Karuna, putriku itu, segera mengambil remahan rotinya dan meletakkannya di telapak tangannya. Dengan suaranya yang bening seperti suara genta kecil, ia coba memanggil-manggil si burung pipit. "Burung pipit, kemarilah. Ada remahan roti untukmu di sini." Dan benar saja, burung itu memang tampak jinak. Dengan tangkas ia segera terbang menghampiri putriku, lalu mematuk-matuk remahan roti yang ada ditangannya. "Papa, burung ini senang sekali dengan roti yang Una berikan." Aku tersenyum melihat binar matanya, dan berkata, "Ya Una sayang, tapi sekarang hari sudah mulai siang nih. Ayo kita masuk ke dalam. Bukankah kamu harus pergi ke sekolah? Dan Papa pun harus pergi kerja."
Kami lalu bergandengan tangan masuk ke dalam rumah, tempat ratuku sudah menunggu kami.
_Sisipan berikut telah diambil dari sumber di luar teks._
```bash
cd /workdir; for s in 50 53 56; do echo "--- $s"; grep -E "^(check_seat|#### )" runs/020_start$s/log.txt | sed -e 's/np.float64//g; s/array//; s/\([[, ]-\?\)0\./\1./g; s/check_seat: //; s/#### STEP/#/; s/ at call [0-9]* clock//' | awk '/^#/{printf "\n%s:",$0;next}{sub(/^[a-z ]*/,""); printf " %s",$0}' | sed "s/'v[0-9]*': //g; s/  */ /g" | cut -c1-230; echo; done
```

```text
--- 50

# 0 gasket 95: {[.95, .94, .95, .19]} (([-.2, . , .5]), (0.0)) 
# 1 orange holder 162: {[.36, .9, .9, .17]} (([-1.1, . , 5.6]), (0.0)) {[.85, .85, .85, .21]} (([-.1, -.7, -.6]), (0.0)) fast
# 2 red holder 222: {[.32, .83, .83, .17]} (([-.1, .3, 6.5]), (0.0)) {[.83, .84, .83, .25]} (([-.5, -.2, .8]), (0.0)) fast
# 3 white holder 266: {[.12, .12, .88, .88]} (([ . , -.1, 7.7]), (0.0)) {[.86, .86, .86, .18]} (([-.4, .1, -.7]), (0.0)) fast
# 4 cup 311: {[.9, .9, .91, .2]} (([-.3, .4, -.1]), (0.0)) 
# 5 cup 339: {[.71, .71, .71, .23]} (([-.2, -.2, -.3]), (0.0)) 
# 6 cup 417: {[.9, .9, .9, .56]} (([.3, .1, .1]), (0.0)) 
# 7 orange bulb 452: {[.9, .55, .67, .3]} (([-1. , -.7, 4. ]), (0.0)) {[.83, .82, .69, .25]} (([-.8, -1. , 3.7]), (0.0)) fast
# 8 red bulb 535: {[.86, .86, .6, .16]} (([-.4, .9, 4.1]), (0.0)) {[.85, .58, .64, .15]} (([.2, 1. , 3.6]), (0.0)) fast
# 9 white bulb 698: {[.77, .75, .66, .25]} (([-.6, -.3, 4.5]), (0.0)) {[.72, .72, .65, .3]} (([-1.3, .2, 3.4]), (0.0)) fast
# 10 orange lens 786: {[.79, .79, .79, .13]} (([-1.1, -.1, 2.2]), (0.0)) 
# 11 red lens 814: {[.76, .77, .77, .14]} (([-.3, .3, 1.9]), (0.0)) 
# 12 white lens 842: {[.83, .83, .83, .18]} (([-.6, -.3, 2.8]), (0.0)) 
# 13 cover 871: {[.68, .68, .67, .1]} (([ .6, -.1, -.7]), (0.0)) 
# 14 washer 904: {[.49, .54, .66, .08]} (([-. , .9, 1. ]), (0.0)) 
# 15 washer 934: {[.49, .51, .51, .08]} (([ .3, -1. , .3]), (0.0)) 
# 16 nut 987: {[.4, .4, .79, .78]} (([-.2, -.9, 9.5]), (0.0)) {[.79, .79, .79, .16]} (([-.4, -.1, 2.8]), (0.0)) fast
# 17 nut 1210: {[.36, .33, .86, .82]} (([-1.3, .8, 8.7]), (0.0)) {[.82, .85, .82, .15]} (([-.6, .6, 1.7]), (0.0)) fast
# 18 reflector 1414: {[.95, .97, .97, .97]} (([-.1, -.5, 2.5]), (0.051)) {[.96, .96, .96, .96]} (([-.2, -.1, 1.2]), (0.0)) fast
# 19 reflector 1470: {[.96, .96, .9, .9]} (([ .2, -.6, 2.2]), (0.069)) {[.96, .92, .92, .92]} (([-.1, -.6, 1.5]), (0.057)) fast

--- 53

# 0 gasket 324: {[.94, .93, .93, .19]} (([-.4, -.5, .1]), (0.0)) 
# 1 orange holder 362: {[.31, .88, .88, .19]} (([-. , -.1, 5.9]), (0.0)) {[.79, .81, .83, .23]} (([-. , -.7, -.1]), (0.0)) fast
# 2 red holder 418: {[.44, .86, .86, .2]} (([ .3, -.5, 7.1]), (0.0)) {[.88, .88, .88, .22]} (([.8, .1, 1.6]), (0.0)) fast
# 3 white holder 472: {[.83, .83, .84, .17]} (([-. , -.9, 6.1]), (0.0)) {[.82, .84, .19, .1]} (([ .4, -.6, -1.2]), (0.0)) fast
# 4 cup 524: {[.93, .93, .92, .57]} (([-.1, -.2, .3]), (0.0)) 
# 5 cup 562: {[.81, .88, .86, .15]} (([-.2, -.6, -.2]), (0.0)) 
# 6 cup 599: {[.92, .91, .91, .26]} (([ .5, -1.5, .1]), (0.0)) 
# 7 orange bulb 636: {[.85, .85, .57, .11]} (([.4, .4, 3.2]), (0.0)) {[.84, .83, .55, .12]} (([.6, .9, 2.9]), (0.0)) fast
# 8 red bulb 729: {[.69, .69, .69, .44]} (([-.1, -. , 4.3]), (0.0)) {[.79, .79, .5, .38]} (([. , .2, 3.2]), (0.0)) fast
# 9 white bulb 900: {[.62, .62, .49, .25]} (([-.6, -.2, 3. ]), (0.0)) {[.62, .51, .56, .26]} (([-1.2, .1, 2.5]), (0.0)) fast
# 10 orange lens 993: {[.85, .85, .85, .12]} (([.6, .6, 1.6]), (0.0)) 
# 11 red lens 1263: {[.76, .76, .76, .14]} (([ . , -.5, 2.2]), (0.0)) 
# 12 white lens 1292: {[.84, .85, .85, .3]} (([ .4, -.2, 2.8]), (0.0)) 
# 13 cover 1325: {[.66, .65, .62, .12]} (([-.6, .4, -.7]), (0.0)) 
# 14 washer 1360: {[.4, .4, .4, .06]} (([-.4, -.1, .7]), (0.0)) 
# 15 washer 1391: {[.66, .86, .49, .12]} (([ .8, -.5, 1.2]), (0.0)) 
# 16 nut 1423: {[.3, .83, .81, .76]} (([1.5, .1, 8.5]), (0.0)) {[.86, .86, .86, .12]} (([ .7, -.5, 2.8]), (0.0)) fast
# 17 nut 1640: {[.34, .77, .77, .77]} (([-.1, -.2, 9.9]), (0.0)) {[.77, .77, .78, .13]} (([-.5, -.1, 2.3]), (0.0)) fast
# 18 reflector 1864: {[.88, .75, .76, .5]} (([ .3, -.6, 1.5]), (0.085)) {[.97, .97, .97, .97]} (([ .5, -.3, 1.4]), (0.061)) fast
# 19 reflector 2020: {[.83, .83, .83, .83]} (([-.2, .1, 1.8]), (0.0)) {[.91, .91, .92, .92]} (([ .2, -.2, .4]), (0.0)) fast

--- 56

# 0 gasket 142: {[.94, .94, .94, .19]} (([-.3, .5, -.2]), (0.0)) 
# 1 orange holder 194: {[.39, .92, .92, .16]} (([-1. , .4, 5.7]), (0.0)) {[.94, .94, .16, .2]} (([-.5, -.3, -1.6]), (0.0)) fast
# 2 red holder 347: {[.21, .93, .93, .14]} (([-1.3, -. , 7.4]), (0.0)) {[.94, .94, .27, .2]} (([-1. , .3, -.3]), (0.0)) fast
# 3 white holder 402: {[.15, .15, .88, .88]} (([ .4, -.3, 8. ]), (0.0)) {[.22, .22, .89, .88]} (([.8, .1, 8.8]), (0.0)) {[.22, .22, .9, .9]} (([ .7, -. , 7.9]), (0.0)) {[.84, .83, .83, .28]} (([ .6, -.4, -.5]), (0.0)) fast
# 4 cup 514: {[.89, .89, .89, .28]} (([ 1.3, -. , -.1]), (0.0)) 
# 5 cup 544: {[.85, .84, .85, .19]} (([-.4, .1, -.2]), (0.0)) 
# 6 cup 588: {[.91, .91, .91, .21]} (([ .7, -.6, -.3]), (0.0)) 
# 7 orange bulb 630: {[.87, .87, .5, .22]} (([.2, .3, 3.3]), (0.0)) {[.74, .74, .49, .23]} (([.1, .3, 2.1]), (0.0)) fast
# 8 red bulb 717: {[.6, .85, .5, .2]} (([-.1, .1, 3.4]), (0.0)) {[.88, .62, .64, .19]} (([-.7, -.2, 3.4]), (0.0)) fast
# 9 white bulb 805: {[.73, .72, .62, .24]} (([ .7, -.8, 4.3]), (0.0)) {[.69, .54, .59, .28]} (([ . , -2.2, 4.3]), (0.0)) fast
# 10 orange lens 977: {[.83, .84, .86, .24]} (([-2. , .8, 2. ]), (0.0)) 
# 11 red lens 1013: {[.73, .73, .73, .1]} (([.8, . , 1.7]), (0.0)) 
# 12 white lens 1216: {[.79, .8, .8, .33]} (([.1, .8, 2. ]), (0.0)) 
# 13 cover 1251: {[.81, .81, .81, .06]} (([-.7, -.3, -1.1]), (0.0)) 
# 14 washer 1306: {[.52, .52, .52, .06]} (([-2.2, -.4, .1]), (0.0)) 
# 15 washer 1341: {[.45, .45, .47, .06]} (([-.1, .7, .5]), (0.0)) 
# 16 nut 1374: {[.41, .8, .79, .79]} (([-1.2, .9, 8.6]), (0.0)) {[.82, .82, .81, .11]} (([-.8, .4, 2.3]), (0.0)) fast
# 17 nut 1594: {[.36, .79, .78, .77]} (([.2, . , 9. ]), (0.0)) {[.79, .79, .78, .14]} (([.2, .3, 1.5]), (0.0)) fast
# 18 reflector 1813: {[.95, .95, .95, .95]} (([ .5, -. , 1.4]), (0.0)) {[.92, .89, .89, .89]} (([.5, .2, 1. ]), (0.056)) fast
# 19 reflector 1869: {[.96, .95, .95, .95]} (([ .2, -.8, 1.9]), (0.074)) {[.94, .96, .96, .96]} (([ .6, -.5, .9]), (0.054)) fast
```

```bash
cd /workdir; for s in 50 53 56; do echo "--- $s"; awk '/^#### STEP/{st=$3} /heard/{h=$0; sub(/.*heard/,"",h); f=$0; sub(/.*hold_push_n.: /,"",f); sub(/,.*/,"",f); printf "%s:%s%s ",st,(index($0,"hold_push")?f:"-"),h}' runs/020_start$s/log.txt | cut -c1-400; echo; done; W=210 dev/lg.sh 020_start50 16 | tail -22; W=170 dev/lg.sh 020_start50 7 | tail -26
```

Seorang anak seringkali mengejutkan orangtuanya. Kadang kita sebagai orangtua dikejutkan oleh tingkah laku mereka yang tak terduga, tetapi lebih sering kita dikejutkan oleh pertanyaan-pertanyaan mereka yang bahkan kita orang dewasa pun belum tentu bisa atau berani menjawabnya.